Backup na nuvem funciona assim: um programa no computador ou no celular copia seus arquivos, cifra essa cópia e a envia pela internet para os servidores de uma empresa, que guarda várias versões de cada arquivo. Se o aparelho quebrar, for roubado ou pegar vírus, você entra na conta de outro dispositivo e baixa tudo de volta. Sincronizar pastas não é a mesma coisa.
Em resumo
- Serviços como Google Drive, OneDrive e iCloud Drive sincronizam: o que você apaga ou corrompe no computador é apagado ou corrompido na nuvem em segundos.

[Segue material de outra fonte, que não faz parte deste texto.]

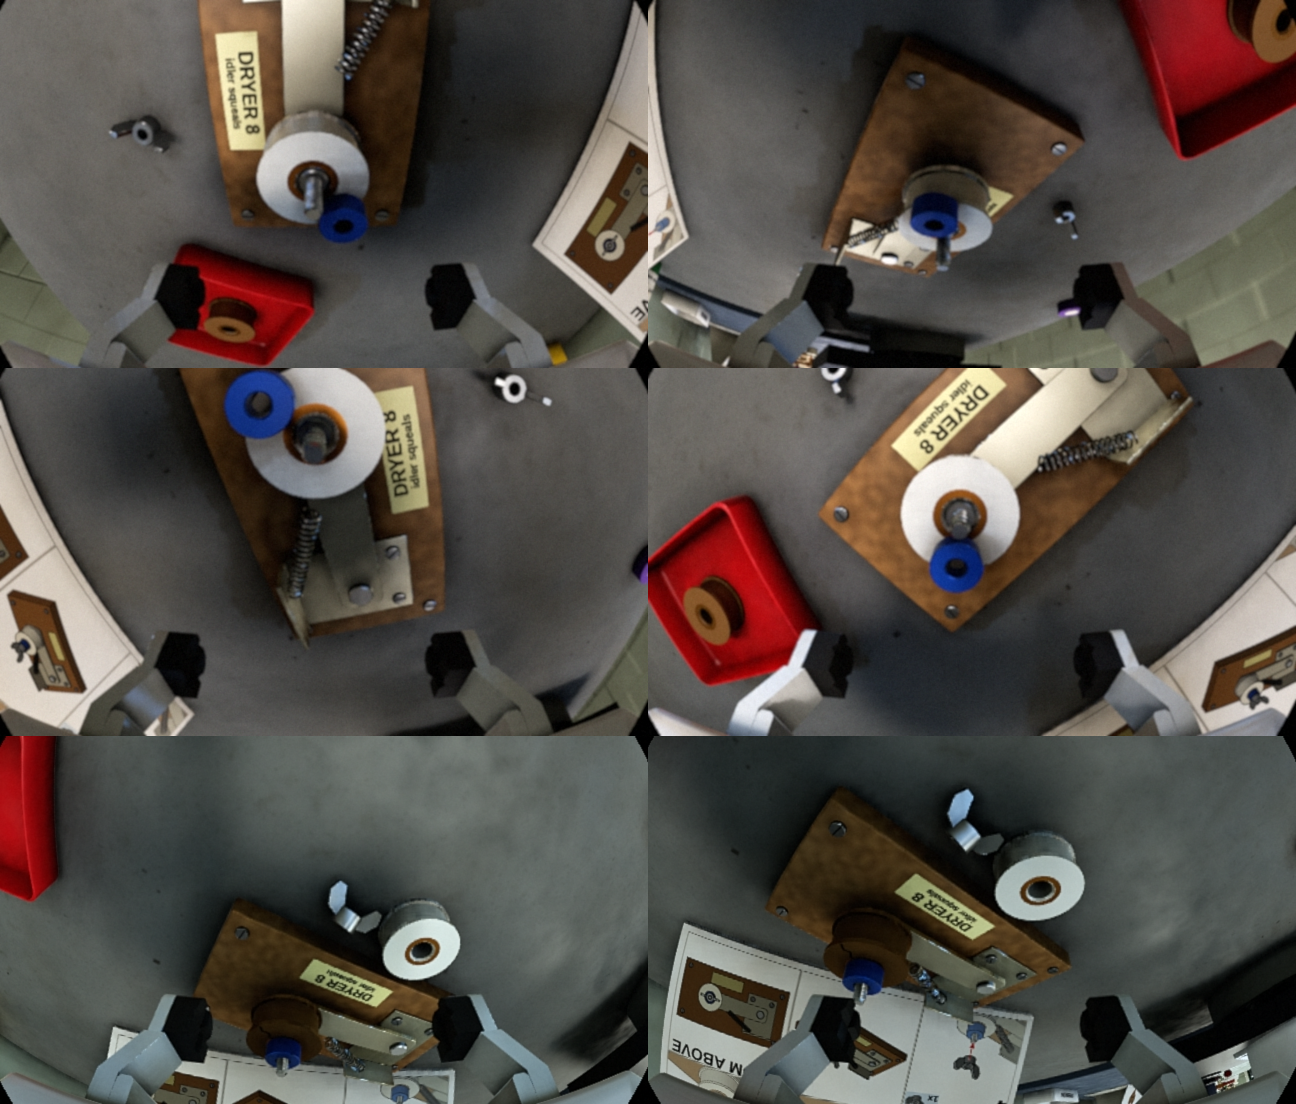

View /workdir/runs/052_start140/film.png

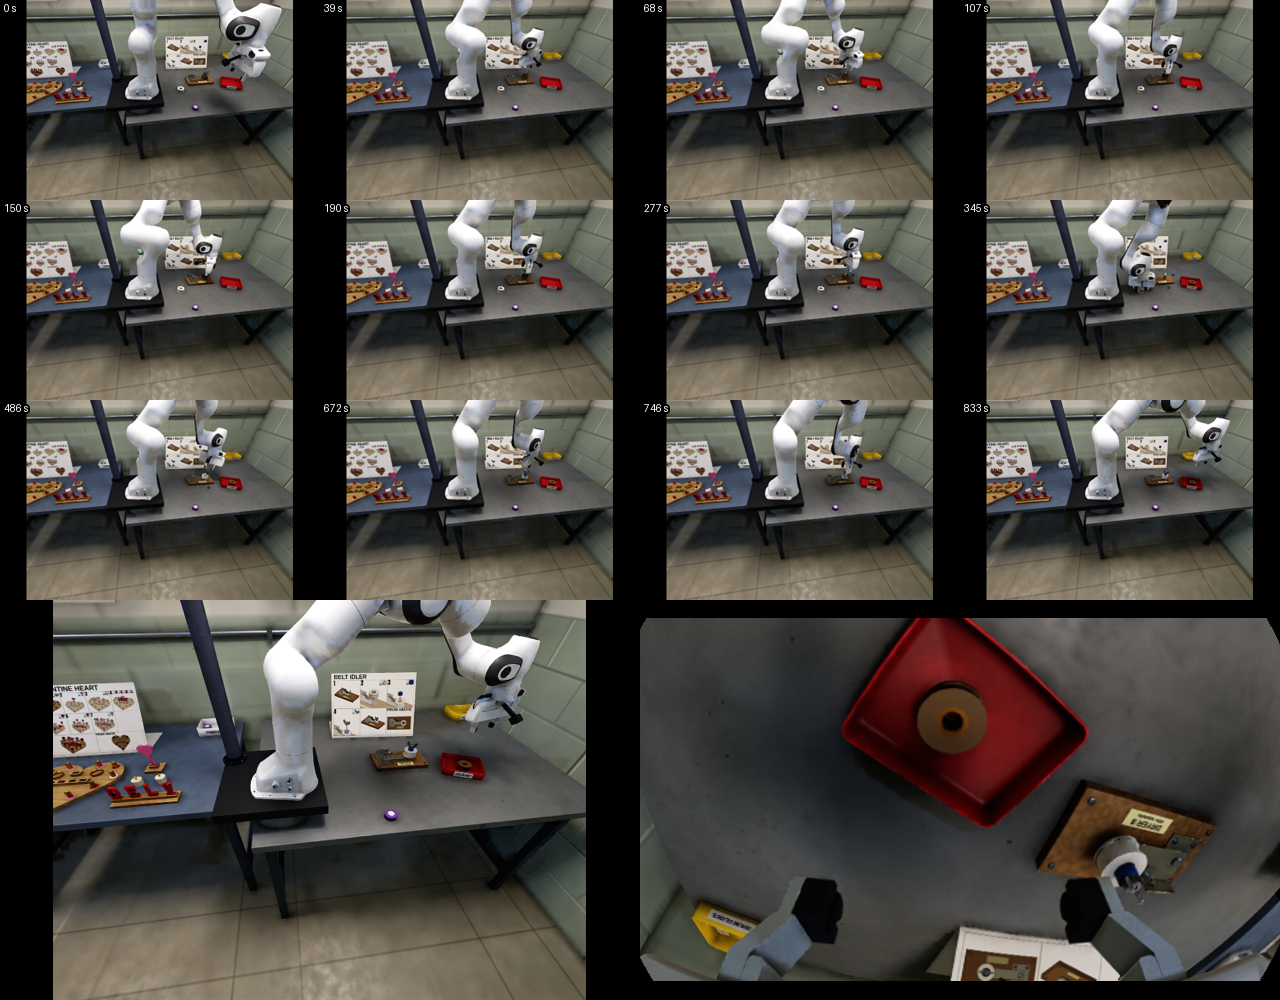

- Backup de verdade guarda versões antigas e cópias fora do aparelho; a regra 3-2-1 pede três cópias, em dois tipos de mídia, com uma fora de casa.
- Ransomware, exclusão sincronizada e conta invadida são os furos clássicos, e só o versionamento, a cópia desconectada e a autenticação em dois fatores fecham cada um deles.
Sincronizar não é fazer backup, e a confusão custa arquivos
A maioria das pessoas acredita que tem backup porque a pasta Documentos está no Google Drive, no OneDrive ou no iCloud Drive. Esses serviços sincronizam: mantêm a pasta idêntica em todos os aparelhos. É ótimo para trabalhar de qualquer lugar, mas um arquivo apagado por engano some de todos os lugares ao mesmo tempo.
Existe uma rede de proteção, mas ela é curta. Segundo a Central de Ajuda do Google Drive, o que vai para a lixeira é excluído de forma definitiva após 30 dias. OneDrive e iCloud têm prazos parecidos, a confirmar na página oficial. Quem percebe a falta do arquivo meses depois não recupera mais nada.
Backup, no sentido estrito, é uma cópia separada do original, que não se altera quando o original muda e que guarda o histórico de versões. Alguns serviços de sincronização oferecem isso parcialmente, com histórico e restauração de pastas inteiras, em geral só nos planos pagos. Antes de confiar, descubra qual é o caso do seu.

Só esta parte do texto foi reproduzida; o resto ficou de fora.